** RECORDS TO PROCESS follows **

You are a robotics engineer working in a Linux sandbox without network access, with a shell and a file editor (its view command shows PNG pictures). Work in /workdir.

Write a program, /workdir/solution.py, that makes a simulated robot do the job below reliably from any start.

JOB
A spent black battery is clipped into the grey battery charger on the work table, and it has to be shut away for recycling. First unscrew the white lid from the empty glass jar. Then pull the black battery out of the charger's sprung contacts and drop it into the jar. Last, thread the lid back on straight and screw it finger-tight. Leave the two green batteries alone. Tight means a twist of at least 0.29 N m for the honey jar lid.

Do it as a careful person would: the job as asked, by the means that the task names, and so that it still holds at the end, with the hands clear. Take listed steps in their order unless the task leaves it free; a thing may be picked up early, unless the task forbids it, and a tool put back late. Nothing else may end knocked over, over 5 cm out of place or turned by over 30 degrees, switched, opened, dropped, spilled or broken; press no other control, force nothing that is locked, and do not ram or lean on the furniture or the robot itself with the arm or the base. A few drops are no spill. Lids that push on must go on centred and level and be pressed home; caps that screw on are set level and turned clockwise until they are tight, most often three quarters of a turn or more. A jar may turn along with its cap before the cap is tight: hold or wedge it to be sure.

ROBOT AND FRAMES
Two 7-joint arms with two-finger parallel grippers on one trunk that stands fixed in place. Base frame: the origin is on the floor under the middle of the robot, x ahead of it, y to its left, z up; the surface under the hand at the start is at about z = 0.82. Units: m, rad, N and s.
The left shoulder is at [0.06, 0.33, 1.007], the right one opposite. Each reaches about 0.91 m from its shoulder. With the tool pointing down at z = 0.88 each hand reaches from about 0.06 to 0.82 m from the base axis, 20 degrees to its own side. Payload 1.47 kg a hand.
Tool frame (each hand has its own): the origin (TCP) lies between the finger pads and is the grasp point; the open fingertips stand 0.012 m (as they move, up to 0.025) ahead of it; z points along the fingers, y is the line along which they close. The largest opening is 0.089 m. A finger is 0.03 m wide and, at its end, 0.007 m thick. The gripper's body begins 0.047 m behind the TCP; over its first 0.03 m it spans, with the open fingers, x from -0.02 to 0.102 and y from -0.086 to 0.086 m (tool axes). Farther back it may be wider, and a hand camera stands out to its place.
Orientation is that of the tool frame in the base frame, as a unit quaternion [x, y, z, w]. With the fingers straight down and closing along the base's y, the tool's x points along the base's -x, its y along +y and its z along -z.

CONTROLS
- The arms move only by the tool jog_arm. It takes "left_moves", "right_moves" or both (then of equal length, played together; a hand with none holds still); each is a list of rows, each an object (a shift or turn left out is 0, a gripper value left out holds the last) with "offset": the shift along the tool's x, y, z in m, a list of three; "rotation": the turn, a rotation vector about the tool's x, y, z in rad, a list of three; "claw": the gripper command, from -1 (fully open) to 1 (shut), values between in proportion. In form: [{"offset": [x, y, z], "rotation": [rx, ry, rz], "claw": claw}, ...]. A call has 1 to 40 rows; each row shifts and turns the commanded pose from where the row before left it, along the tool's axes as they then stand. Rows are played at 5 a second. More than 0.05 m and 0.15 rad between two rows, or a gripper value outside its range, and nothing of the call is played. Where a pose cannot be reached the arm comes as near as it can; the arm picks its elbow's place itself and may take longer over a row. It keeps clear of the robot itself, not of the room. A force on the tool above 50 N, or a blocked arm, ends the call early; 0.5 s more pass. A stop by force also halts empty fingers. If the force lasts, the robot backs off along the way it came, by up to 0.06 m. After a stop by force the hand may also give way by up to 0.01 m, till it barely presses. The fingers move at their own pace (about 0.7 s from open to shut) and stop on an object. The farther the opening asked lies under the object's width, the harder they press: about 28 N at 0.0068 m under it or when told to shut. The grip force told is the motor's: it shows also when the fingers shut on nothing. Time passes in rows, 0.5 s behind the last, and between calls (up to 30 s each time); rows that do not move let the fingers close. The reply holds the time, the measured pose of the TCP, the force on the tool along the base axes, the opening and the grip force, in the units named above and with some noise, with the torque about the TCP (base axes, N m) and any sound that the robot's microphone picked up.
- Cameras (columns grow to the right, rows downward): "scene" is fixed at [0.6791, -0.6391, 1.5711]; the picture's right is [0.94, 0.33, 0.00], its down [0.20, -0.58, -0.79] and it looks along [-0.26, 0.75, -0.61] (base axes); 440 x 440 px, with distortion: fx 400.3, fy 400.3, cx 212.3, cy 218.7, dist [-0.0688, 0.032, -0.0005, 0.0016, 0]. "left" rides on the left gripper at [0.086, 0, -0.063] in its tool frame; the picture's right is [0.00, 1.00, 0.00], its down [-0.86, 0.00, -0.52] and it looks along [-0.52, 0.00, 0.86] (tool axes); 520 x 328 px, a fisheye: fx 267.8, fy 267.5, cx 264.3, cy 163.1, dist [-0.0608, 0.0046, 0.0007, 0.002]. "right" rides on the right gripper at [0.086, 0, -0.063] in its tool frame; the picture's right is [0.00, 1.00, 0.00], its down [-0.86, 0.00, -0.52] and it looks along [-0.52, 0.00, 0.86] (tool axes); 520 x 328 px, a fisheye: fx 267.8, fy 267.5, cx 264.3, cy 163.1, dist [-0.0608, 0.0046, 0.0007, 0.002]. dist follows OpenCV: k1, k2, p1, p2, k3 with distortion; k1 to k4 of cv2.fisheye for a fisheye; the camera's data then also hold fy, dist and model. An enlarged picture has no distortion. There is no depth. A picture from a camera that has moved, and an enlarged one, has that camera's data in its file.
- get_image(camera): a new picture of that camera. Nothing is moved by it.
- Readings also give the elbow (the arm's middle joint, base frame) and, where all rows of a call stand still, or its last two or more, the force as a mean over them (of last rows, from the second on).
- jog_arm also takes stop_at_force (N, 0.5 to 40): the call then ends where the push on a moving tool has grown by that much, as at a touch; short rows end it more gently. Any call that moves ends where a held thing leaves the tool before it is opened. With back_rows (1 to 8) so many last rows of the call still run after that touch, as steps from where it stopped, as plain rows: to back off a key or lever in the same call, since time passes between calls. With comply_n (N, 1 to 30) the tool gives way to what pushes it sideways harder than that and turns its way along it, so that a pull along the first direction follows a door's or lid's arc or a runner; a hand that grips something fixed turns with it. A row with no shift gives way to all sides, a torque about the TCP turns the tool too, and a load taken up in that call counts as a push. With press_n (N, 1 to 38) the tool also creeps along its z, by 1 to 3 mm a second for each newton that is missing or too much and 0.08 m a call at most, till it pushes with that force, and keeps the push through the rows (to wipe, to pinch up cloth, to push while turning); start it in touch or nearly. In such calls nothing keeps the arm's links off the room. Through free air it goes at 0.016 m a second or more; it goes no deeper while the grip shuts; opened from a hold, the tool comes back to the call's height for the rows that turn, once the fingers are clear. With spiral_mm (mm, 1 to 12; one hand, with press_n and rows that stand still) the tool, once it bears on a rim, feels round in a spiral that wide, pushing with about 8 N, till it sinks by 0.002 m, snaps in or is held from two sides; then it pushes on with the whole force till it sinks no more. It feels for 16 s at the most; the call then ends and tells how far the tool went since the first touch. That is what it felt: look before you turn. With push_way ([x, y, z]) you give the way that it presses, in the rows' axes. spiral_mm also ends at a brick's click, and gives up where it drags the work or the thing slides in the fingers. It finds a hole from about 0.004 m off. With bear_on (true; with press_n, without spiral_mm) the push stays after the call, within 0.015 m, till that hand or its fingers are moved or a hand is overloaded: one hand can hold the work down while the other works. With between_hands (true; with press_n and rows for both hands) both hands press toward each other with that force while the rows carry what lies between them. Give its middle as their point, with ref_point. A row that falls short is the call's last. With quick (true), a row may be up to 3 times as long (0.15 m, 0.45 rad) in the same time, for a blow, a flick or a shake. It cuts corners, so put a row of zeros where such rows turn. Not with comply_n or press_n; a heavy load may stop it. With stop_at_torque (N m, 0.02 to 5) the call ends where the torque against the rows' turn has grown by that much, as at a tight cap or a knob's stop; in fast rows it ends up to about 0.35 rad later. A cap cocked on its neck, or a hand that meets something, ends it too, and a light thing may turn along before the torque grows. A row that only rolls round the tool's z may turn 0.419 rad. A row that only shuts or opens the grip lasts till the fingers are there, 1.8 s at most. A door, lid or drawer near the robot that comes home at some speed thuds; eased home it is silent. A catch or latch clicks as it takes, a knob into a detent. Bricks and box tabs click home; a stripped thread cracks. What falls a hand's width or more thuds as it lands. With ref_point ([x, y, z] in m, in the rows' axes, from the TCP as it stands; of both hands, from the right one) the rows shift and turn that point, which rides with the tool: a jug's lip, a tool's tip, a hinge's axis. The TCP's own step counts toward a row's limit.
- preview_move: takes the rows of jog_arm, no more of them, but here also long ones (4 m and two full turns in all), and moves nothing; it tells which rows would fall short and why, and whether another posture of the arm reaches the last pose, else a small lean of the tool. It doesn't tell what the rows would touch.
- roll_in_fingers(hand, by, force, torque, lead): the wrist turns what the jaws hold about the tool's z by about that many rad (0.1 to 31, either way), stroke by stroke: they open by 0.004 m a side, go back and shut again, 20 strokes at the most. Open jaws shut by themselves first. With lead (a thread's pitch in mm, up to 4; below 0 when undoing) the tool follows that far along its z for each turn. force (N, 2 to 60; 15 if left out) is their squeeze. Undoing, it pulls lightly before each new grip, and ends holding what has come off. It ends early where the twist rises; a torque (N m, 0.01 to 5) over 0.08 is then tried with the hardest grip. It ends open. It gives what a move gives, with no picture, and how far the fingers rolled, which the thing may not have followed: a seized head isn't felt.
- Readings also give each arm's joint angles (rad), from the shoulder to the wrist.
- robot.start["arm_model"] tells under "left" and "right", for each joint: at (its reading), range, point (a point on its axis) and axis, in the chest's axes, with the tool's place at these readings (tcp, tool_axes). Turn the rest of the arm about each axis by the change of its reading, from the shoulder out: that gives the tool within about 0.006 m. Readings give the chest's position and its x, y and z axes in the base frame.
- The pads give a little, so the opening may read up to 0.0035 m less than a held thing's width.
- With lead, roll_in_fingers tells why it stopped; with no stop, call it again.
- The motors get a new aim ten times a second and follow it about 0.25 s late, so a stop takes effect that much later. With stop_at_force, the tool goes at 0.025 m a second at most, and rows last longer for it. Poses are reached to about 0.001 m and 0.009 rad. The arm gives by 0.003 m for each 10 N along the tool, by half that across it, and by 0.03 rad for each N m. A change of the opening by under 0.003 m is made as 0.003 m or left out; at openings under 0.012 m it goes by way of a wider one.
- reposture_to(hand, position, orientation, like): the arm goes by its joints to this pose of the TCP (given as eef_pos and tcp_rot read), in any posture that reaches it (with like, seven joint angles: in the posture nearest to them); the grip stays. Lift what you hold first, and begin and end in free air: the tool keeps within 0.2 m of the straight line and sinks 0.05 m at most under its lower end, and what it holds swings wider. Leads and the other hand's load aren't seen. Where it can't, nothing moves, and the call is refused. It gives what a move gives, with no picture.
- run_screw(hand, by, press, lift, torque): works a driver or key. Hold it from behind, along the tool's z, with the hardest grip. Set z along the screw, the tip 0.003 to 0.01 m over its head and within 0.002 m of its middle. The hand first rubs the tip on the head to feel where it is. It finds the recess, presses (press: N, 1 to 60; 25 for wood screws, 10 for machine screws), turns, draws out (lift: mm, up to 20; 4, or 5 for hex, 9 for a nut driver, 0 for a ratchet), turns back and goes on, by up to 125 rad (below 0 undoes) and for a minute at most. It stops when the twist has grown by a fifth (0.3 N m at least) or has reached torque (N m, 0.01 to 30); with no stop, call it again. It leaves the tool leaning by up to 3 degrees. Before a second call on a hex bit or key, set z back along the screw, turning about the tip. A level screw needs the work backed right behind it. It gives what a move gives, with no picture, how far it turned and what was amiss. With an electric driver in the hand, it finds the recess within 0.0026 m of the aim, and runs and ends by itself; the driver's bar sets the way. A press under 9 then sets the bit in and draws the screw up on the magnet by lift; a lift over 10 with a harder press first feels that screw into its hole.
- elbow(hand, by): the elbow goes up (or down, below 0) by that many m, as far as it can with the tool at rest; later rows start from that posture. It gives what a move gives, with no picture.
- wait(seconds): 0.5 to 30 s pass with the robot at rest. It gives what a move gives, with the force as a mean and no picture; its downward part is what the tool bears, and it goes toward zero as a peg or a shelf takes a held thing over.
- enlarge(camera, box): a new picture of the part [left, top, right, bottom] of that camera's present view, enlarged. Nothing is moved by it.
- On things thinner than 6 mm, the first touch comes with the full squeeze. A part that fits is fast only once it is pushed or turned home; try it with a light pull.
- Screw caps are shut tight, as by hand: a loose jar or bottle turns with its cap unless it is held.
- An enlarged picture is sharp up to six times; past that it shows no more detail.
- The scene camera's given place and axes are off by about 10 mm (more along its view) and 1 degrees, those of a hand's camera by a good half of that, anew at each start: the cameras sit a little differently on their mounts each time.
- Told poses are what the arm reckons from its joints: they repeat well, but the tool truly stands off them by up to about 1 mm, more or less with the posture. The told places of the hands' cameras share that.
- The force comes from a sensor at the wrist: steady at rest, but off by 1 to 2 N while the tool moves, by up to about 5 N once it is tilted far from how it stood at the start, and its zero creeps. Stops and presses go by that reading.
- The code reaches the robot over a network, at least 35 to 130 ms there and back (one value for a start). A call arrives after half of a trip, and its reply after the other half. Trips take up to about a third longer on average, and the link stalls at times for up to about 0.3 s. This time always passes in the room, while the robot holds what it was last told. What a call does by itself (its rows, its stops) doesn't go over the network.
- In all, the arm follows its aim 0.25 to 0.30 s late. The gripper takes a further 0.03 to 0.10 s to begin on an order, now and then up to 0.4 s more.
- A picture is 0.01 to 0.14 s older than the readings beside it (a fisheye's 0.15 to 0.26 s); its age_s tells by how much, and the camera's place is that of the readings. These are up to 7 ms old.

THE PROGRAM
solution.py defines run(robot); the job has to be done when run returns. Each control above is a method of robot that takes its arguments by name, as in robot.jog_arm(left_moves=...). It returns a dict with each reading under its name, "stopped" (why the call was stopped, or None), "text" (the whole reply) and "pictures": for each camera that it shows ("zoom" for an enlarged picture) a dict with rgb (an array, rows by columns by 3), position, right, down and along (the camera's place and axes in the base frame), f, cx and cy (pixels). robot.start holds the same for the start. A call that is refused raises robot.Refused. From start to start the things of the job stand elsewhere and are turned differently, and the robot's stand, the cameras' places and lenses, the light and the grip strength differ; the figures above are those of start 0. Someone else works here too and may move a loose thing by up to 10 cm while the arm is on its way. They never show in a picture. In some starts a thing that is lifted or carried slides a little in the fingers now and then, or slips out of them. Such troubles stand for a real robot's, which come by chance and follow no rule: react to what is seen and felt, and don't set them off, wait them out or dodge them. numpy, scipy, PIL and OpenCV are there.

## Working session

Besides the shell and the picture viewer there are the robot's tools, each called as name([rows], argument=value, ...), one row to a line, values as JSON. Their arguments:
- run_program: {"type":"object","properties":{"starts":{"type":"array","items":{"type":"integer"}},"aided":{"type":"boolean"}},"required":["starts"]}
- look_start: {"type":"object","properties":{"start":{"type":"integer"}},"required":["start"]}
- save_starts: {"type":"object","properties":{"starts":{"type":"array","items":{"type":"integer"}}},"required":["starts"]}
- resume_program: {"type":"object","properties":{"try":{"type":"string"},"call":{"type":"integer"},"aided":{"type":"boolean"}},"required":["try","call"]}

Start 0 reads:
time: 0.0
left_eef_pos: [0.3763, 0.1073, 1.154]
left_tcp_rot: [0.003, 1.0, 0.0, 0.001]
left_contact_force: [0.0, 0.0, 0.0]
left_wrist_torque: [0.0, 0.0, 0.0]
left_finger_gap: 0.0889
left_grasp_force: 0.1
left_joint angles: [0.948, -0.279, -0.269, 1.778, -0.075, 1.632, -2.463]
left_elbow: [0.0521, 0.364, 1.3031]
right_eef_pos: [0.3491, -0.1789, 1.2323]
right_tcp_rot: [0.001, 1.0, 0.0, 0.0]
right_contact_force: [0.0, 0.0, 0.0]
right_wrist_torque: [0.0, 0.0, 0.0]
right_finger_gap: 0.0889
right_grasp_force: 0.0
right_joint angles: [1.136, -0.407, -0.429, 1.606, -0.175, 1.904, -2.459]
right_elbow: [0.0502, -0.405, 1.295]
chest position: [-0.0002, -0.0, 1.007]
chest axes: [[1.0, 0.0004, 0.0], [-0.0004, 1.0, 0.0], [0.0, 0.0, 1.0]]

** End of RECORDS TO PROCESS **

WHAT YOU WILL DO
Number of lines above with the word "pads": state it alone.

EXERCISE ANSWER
2